The human race is, not exactly unsurprisingly, an embodiment of evolution – lustful and pleasure-seeking, desperate to succeed and to breed, and to eliminate the weak, to win at any cost, and to cooperate, too, though it often results in annihilation or assimilation.
Each thing, as far as it can by its own power, strives to persevere in its being.
We know so much, we disregard the awe we felt when learning what we know. Learning is the physical, empirical engagement with process and making sense; whereas knowing amplifies the blessed and worthy feeling of entitlement. Knowledge is a reward. Knowledge is a full belly. But knowing alienates whereas learning is communicative and communal, a banquet. Learning is a performance inclusive of audienting.

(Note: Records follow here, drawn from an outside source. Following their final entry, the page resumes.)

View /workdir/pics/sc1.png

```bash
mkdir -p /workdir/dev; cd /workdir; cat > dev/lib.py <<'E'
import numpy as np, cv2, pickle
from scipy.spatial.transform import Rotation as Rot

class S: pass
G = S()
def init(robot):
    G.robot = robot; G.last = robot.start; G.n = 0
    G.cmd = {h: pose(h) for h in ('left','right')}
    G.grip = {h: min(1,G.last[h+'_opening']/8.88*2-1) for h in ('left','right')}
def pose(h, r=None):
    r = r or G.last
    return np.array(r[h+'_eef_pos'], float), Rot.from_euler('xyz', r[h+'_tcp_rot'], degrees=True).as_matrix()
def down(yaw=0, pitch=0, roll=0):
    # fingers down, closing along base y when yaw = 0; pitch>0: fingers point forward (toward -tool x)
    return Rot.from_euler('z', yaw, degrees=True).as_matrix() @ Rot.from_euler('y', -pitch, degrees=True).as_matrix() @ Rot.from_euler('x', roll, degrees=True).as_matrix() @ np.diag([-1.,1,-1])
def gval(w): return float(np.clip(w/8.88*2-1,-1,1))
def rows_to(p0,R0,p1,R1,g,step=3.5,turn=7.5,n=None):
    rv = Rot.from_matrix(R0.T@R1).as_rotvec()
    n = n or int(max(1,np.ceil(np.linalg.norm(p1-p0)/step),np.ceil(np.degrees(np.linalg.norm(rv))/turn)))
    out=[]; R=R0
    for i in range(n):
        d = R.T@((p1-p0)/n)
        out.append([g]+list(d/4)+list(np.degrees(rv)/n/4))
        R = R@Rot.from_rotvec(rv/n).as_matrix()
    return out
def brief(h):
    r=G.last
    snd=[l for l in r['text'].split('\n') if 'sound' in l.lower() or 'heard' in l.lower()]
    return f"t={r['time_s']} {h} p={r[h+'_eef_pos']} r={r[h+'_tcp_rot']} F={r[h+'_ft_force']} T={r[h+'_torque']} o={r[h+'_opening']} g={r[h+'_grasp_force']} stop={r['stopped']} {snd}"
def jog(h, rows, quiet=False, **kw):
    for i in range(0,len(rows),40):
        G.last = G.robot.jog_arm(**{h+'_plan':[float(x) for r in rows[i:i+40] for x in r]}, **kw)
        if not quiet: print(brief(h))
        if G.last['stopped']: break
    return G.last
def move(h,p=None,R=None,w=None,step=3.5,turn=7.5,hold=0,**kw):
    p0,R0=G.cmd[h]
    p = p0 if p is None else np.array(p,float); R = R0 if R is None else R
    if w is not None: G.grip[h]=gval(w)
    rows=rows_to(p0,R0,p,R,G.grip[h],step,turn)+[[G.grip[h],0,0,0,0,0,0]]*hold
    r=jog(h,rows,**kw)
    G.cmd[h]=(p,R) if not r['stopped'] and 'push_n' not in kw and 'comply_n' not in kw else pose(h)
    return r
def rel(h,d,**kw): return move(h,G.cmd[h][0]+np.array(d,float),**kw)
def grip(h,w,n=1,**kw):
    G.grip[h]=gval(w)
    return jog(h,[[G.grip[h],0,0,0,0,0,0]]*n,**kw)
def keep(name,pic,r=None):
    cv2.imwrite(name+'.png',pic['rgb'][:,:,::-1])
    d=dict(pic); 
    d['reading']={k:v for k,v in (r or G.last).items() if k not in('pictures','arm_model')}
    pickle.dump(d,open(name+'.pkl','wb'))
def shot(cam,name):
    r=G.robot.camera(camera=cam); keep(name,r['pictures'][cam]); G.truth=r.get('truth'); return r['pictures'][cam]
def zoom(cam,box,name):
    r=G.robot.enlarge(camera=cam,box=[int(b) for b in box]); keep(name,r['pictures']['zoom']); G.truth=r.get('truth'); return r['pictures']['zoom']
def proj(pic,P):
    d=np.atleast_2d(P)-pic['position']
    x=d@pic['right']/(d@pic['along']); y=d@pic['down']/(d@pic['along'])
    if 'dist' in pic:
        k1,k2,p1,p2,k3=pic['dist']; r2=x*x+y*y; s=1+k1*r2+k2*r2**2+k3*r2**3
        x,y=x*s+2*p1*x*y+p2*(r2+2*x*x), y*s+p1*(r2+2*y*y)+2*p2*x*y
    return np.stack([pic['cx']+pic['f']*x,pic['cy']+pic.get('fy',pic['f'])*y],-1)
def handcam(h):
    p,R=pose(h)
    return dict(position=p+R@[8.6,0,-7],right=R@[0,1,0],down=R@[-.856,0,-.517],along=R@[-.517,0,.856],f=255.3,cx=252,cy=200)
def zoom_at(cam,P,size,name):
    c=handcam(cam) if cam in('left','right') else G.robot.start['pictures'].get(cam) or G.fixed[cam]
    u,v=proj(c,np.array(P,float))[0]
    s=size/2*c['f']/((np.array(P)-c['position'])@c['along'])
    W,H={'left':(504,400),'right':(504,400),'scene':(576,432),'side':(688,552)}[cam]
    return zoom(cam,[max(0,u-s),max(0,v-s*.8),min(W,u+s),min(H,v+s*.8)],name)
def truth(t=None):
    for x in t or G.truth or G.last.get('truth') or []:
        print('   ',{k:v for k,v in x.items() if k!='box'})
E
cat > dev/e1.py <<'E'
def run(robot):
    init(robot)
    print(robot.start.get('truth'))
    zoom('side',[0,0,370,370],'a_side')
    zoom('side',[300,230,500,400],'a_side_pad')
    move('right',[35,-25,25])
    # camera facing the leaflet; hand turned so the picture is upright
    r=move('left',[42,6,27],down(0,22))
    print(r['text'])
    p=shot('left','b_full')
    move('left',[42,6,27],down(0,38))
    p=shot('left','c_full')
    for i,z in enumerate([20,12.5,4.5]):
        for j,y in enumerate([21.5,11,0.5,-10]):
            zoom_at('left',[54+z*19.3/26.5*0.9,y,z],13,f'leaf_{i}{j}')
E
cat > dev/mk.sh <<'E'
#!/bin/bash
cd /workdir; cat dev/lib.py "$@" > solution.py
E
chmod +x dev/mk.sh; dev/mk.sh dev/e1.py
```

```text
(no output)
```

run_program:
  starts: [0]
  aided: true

And this is also symbolic of evolution. Every living thing requires an attractive quality, in order to reproduce; and simultaneously it needs to be attracted by the right colours and smells, in order to survive. The earth is full of desiring and desired organisms. The trick is not to draw the wrong kind of attention.
The only thing that makes us different in the world is that we think we are different. We are as desperate and beautiful and vicious as the rest of nature. We are gods, accidentally created by the universe to do as we please without thought for the future. We resent learning, and love knowing. We suppress nature.
We are deluded.
That’s how it was for Candide. And Voltaire forces him into a world which persistently corrodes each facet of the philosophy he has always believed in.